Project Goals and Outcomes This week we learned about two different implementations of the MapReduce programming abstraction: Hadoop and Spark.
Hadoop was one of the first popular distributed MapReduce programming systems, and really paved the way for Big Data analysis at massive scales on commodity hardware. As described in lectures this week, its primary strengths are three-fold: 1) scalability, 2) programmability, and 3) fault tolerance. Hadoop allows programmers to write simple Java applications that run across thousands of networked machines and which, thanks to its MapReduce abstractions, can recover from complete hardware failure of many of those machines.
Spark, on the other hand, is a successor to Hadoop that emphasizes in-memory caching of data and a more flexible API. While Hadoop regularly persisted replicated data to disk to ensure fault tolerance, Spark instead caches information in memory and ensures that it remembers the transformations that were applied to generate a particular piece of data.

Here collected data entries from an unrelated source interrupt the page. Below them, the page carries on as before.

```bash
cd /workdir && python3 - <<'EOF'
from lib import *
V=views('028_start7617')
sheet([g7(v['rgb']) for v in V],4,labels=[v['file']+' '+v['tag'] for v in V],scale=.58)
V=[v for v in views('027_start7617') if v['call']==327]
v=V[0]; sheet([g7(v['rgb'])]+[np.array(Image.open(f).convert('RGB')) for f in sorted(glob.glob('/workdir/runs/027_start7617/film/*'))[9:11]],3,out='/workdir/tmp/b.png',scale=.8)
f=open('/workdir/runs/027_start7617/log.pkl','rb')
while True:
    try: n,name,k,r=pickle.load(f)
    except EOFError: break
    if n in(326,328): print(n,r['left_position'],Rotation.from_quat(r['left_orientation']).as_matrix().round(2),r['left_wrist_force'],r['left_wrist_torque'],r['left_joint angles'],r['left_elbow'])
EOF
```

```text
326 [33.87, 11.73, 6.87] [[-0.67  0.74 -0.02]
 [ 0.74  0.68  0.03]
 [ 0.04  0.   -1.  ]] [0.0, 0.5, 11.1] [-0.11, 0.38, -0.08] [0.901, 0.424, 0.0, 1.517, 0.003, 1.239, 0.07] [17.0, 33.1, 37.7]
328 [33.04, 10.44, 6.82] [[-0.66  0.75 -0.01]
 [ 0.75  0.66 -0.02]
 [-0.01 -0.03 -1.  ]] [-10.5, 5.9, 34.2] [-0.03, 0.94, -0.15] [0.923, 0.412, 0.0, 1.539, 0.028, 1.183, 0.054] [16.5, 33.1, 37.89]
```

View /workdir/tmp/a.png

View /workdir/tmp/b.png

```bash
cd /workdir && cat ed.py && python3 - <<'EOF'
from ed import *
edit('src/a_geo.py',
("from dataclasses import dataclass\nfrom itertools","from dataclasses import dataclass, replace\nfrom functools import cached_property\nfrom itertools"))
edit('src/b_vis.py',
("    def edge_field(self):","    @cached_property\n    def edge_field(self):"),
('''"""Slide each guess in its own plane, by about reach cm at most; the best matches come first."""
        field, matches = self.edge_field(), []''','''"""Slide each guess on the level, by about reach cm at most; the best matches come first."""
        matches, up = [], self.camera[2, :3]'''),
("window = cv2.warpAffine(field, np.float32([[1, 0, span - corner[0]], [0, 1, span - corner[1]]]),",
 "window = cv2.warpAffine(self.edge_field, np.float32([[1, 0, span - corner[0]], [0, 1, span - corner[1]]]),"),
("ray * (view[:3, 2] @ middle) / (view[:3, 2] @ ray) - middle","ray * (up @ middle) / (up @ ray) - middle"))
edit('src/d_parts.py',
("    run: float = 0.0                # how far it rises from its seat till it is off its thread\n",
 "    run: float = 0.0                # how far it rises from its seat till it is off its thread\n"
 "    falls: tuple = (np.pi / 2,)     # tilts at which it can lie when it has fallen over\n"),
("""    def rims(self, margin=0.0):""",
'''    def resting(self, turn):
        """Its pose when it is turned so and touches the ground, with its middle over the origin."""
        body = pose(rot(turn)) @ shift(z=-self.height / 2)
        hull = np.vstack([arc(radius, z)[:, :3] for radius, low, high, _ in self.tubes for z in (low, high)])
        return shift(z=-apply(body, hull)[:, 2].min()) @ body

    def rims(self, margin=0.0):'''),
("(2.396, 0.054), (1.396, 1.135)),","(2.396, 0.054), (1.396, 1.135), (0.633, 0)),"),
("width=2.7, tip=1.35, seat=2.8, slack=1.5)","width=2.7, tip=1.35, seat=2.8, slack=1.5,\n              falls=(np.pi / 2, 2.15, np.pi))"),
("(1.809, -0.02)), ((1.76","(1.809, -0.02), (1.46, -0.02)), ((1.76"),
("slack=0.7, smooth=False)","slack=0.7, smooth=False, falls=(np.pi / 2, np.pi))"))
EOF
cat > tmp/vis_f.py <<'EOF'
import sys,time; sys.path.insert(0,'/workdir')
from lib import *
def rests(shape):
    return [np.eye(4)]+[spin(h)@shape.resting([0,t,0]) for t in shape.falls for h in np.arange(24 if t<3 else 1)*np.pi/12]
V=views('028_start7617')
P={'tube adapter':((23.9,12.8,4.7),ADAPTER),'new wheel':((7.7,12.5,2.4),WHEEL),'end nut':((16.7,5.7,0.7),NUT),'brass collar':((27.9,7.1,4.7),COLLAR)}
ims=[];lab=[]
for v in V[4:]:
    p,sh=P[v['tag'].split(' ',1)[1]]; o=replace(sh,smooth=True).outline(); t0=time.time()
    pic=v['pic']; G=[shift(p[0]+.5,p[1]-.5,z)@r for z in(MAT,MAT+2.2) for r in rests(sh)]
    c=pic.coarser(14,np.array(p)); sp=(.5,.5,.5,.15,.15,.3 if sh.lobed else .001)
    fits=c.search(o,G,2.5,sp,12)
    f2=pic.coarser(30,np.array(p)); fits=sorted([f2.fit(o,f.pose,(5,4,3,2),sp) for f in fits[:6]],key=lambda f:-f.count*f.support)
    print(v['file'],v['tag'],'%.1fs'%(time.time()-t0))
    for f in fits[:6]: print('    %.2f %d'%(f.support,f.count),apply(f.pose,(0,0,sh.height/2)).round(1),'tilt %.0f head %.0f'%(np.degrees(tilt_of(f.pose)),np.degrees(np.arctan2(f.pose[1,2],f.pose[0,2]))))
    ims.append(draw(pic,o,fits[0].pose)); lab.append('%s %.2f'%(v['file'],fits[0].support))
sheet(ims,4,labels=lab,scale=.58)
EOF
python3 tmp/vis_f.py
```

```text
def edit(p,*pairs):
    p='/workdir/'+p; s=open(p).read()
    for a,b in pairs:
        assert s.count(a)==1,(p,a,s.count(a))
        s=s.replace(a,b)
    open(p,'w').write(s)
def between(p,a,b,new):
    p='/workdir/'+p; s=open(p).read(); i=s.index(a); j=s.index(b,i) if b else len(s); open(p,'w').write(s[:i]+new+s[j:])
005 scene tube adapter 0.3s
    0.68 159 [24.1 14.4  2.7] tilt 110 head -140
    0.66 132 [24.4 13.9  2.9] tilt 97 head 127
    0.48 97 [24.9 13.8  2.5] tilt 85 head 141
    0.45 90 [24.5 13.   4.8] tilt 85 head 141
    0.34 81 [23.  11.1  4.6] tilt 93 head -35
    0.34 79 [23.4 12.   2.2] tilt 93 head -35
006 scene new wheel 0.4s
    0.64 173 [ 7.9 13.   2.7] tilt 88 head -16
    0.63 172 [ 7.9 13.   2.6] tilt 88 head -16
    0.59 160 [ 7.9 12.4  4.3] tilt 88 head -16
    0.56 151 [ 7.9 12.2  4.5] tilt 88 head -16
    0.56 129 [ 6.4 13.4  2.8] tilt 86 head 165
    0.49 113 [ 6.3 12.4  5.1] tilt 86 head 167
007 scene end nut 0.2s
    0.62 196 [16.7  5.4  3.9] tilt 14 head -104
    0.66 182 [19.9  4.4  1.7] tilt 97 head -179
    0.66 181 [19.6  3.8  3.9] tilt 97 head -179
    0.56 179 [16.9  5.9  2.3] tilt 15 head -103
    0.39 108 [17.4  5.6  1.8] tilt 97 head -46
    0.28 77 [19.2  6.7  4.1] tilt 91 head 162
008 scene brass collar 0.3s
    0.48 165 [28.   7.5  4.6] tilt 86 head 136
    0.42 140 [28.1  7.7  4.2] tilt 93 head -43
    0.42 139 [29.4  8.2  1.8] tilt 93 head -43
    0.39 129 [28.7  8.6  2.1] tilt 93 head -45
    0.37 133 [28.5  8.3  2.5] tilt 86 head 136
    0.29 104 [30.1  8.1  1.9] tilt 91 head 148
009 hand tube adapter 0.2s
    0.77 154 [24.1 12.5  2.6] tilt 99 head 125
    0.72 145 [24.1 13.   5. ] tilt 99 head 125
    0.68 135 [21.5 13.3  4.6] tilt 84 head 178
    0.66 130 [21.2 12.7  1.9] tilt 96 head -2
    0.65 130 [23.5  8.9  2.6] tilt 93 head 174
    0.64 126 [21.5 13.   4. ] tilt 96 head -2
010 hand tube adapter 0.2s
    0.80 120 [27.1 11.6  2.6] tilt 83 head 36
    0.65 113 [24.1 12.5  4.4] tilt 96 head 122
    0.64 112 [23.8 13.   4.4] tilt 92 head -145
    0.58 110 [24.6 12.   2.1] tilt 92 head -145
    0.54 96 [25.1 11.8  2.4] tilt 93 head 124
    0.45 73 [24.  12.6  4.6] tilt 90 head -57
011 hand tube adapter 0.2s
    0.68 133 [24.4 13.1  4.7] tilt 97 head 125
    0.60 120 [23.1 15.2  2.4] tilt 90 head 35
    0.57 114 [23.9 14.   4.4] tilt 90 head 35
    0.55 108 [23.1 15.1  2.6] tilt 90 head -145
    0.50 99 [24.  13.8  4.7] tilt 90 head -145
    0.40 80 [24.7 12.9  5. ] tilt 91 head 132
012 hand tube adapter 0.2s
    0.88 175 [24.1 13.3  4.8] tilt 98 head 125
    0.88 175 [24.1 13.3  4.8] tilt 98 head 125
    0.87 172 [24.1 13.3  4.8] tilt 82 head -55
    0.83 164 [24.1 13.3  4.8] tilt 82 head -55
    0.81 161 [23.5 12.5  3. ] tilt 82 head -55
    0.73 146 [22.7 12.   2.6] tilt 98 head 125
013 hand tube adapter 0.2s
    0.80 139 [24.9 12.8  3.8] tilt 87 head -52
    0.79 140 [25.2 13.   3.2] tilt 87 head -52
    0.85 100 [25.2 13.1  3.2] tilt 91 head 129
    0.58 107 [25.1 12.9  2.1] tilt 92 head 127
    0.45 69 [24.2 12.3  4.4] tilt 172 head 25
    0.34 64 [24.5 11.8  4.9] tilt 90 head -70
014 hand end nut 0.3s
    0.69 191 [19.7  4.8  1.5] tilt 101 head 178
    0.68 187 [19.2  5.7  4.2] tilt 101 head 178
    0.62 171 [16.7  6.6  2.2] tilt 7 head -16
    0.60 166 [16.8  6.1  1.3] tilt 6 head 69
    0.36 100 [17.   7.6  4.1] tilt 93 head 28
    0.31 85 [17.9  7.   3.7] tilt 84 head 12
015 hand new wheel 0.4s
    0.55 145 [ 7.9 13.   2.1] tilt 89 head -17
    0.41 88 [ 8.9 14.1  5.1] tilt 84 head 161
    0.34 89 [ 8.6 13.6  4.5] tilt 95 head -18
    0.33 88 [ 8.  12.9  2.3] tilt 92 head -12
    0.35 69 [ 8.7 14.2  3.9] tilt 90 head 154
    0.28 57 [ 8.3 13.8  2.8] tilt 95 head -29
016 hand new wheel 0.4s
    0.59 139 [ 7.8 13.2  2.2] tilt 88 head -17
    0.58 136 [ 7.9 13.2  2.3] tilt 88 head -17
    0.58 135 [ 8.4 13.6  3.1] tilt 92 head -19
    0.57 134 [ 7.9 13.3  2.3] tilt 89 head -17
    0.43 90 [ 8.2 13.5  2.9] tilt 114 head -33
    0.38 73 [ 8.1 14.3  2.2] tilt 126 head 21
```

Spark also offers more than simple map and reduce transformations.
You also learned about the PageRank algorithm, and how it can be used to rank inter-connected websites based on existing ranks and link counts.
In this mini-project, you will gain experience with Spark by implementing the PageRank algorithm using Spark transformations. In particular, this assignment will ask you to implement the transformations needed to complete a single iteration of the iterative PageRank algorithm given an input Spark Resilient Distributed Dataset (RDD) of websites.
Recall from lectures this week that an important concept in MapReduce frameworks is that of "key-value pairs". The key of a key-value pair is some unique identifier for some logical object, e.g. a website. The value is some metadata associated with the logical object the key identifies, e.g. information on the outbound links for a website. In Spark, a key-value pair is represented using the Tuple2 class. For example, to create a new key-value pair from some key k and some value v you can use the following code:
Tuple2 kvPair = new Tuple2(k, v); Spark uses special-purpose RDD objects to store datasets containing Tuple2 objects (i.e. key-value pairs). Rather than using the standard JavaRDD class, RDDs of Tuple2 objects use the JavaPairRDD class.